Researchers with the International Food Policy Research Institute (IFPRI) reported that smallholder farmers were able to witness a 14 percent yield increase in wheat production by applying certified seeds and technologies that could help farmers increase yield.
IFPRI's press statement sent to The Reporter showed that a new study launched last week indicated that Ethiopian smallholder farmers have seen increased yield through the usage of "certified seeds, improved farming techniques and a guaranteed market for the wheat crop," it read.
Alan De Brauw, a senior research fellow and co-author of the study: "The impact of the use of new technologies on farmers' wheat yield in Ethiopia," said that "overall, the 14 percent increase in yield is relatively substantial since farmers were encouraged to simply use existing technologies."
When asked as to what validates the 14 percent wheat production increase and the sustainability of such intervention in a rain-fed agriculture of Ethiopia; Gashaw Tadesse Abate, co-author of the study and research coordinator with IFPRI wrote to The Reporter that a 14% yield increase is achieved in a rain-fed and mostly traditional production environment. "We have a proper comparison group of wheat farmers who were randomly assigned to serve as a control group before the program was implemented and those that do not implement the wheat initiative package. Thus, the 14 percent rise in the yield is the difference on the average yield between the farmers who have implemented the package on their wheat plots and those who didn't," Gashaw said.
The study was designed and conducted based on the government's Wheat Initiative launched back in 2013. The initiative, which the Agricultural Transformation Agency (ATA) launched together with the Ministry of Agriculture and Livestock, initially has covered some 400,000 wheat farmers in 41 woredas (districts) in the country to promote the optimal use of improved technologies and proper implementation of agronomic best practices.
The study mentioned that the main goal of the initiative was set in reducing Ethiopia's reliance on imported wheat by increasing yield and productivity. Hence, the study finds that the wheat initiative was successful in terms of the distribution of improved seed and fertilizer; yet only 61 percent of the intervention group found out to be able to adopt row-planting and few farmers also have received marketing assistances.

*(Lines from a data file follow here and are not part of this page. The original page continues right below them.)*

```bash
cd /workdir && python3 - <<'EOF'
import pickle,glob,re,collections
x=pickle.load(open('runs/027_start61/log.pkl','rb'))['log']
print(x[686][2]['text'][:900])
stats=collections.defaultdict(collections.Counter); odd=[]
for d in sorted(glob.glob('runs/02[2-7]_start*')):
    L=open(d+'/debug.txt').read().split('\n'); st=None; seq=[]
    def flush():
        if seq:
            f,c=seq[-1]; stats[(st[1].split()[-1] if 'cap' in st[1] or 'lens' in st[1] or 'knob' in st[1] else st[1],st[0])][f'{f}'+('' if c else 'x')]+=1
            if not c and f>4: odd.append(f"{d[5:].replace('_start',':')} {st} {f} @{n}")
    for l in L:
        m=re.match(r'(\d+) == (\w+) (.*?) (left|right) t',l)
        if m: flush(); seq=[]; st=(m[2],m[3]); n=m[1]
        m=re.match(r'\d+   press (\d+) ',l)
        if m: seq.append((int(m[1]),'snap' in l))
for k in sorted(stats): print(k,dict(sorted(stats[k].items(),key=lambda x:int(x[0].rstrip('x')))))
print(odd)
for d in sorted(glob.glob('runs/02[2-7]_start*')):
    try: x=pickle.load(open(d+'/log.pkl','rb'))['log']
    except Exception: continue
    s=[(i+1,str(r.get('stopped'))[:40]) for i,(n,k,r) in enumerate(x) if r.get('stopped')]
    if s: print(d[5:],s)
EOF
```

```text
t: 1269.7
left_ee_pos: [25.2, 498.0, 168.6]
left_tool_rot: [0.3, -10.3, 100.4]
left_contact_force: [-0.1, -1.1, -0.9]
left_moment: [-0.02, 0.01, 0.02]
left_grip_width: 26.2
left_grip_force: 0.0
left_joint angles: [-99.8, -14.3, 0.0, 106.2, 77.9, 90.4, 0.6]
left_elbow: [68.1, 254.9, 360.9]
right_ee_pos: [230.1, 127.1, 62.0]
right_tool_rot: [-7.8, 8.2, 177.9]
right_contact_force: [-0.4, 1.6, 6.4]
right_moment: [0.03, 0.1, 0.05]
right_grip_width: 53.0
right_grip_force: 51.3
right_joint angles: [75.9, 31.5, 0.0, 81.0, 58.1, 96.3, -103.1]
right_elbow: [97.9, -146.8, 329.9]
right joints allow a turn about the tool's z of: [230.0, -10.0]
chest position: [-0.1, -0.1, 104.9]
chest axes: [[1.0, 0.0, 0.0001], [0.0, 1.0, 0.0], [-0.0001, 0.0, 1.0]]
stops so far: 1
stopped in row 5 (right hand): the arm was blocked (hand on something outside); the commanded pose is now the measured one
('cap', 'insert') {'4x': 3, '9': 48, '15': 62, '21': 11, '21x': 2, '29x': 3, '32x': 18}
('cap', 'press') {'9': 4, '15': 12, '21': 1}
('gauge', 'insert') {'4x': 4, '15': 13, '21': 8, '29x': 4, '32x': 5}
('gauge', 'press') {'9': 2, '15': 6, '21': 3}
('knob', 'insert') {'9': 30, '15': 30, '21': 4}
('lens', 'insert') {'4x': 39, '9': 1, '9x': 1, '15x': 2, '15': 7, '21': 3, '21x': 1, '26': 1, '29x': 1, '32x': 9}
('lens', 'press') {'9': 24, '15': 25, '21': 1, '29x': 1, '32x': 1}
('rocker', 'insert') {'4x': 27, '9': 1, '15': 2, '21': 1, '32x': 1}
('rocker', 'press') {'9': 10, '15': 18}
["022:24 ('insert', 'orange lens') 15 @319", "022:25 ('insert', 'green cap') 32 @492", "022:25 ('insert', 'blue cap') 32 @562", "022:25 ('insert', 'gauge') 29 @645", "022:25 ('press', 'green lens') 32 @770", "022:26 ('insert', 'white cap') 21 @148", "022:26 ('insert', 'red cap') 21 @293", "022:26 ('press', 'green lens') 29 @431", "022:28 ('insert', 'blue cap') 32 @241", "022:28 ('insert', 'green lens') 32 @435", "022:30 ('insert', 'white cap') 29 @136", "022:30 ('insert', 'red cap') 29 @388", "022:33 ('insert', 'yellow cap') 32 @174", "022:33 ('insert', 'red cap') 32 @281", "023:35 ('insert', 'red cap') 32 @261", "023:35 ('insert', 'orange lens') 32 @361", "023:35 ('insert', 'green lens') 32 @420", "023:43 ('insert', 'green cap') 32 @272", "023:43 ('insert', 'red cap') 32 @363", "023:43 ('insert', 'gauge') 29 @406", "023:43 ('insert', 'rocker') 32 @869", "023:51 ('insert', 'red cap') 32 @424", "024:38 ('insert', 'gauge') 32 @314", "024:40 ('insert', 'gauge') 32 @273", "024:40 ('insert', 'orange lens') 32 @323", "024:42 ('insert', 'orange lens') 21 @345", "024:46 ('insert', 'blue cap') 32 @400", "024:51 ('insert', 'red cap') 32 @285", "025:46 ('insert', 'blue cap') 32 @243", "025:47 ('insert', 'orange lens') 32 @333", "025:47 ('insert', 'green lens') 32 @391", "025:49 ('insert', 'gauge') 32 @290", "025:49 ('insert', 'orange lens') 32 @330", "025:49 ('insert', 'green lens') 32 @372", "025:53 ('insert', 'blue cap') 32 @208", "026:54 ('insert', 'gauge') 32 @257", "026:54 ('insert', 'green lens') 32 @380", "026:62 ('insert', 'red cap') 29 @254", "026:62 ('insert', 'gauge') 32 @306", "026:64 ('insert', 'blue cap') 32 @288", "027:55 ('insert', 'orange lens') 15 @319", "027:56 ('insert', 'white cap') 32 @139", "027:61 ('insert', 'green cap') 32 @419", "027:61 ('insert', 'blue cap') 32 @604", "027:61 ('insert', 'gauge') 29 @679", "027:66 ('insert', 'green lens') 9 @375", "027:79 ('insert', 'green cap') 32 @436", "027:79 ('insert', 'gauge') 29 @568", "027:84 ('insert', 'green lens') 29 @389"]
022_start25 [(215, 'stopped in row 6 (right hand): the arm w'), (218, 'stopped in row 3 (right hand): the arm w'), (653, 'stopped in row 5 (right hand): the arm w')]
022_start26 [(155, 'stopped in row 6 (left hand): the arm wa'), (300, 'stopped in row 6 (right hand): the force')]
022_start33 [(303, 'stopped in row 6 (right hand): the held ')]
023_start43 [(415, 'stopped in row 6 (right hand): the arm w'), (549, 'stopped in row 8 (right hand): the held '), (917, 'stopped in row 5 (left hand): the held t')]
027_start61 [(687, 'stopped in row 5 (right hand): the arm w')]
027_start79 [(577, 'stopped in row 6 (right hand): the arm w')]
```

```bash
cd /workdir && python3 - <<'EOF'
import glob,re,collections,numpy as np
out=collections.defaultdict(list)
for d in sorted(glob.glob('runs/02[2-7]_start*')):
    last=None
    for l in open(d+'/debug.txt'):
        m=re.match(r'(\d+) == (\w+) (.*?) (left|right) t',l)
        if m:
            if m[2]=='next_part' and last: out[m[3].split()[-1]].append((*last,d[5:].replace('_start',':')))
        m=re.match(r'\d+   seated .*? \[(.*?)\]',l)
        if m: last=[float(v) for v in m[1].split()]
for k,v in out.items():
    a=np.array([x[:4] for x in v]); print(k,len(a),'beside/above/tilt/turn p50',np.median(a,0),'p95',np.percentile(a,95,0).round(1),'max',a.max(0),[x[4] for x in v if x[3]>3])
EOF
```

The researchers indicated that though the yields are remarkable; it is coming at gradual pace and that expectations might not meet with the outcome. The government of Ethiopia expected yields under the program to double. "However, such high expectations may not be realistic in the case of Ethiopian wheat farming," De Baruw suggested.
According to some literature, certified seed is grown under stringent production requirements and has minimal weed-seeds or other matter. Countries like Ethiopia who depend mostly on local seed varieties often find it difficult to source certified seeds multinational companies provide. Prices and availability and dependency issues are common narratives in such cases.
Reacting on matters of seed market monopoly and farmers low-level bargaining power, De Baruw said that Ethiopia faces no problems with regard to seed monopoly markets. However, he suggested that the private sector players should be allowed to play a role in the market to create more competitive environment so that it is possible for farmers to have options to bargain.
IFPRI, once headquartered in Ethiopia and moved out to Kenya, was established in 1975 to identify and analyze alternative national and international strategies and policies for meeting the food needs of the developing world, with emphasis on low-income countries and on the poorer groups in those countries. Both Gashaw Tadesse and De Brauw were joined by research fellows Nicholas Minot and Tanguy Bernard.